角川書店編集者であった見城徹が、当時の社長・角川春樹コカイン密輸事件をきっかけに退社し、仲間5人と1993年11月12日に設立した。社名は五木寛之の命名による(五木が提示した3案から見城が選んだ)[1][2]。幻冬舎のロゴマークに描かれている「槍を高くかざした原始人」のモデルは見城本人で、自らがポーズをとって描かせたものである[3]

1994年3月25日、初の単行本6点を出版。創業したばかりの出版社であるにもかかわらず、五木寛之北方謙三篠山紀信村上龍山田詠美吉本ばなな、という人気作家揃いの内容であった[4]1997年4月10日には、幻冬舎文庫を創刊した[5]

2003年には日本スポーツビジョンを子会社化し、スポーツのライセンスビジネスに乗り出したが[6][7]、5か月後の2004年3月、同社の民事再生法適用を申請、特別損失10億円を計上した[8]

2005年2月に子会社の幻冬舎ルネッサンスが、ライブドアとの共同出資より出版社ライブドアパブリッシングを設立。2006年8月にライブドアパブリッシングの株式を売却し、同社はライブドアの完全子会社となった。

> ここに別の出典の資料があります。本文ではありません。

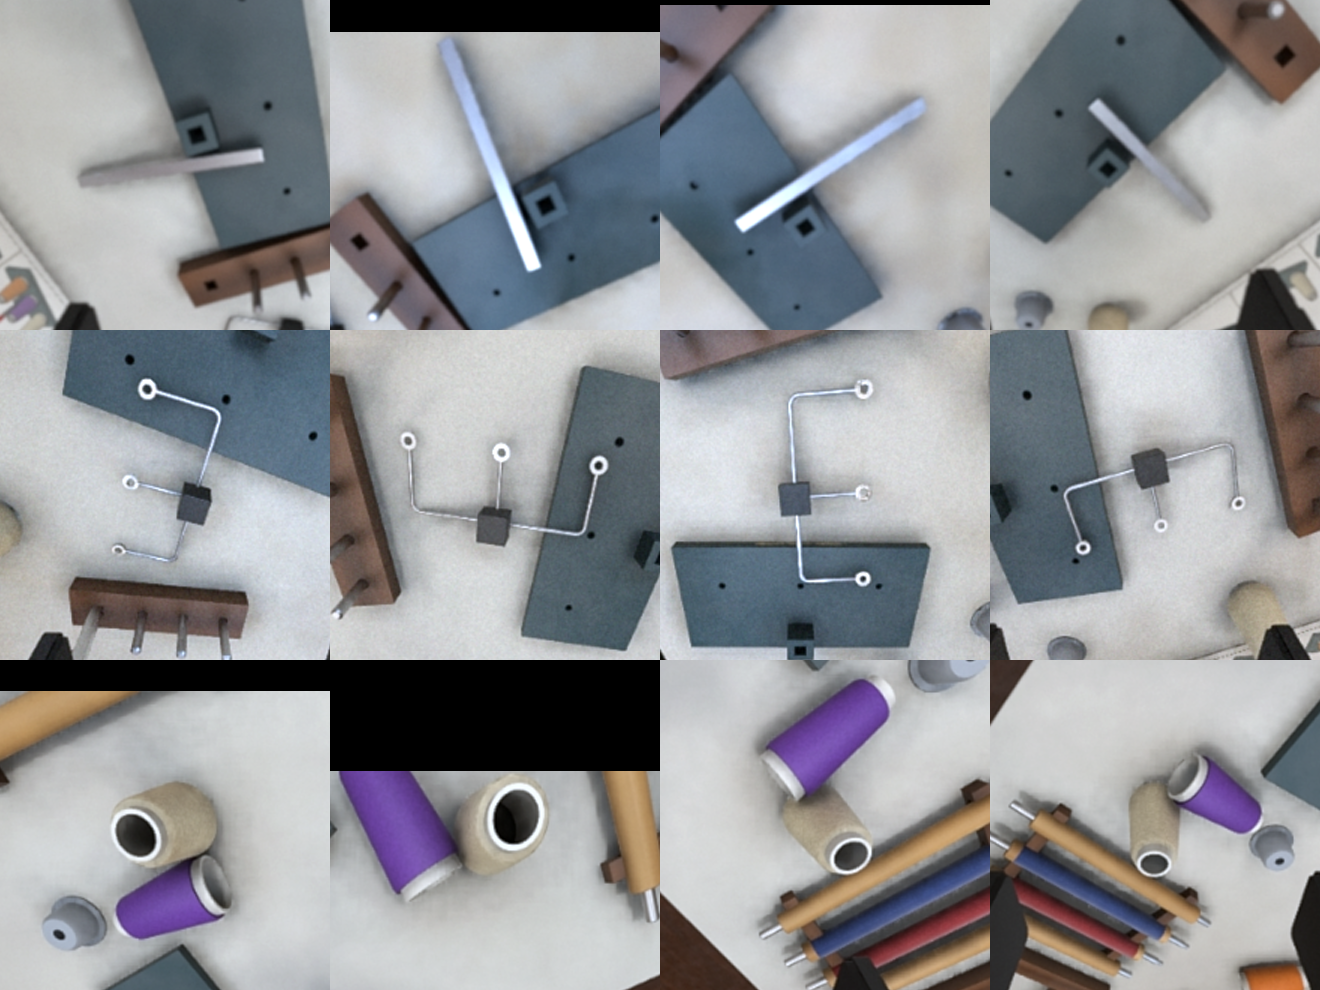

2005年5月にサイバーエージェント系の出版社アメーバブックスと業務提携を締結し販売業務を幻冬舎が受託[9]。2007年11月にサイバーエージェントと幻冬舎の共同出資より出版社アメーバブックス新社を設立(2012年3月解散)。

2007年に本社ビルの正面に当る敷地に新館ビルを建設、東京都渋谷区千駄ヶ谷四丁目に本社がある。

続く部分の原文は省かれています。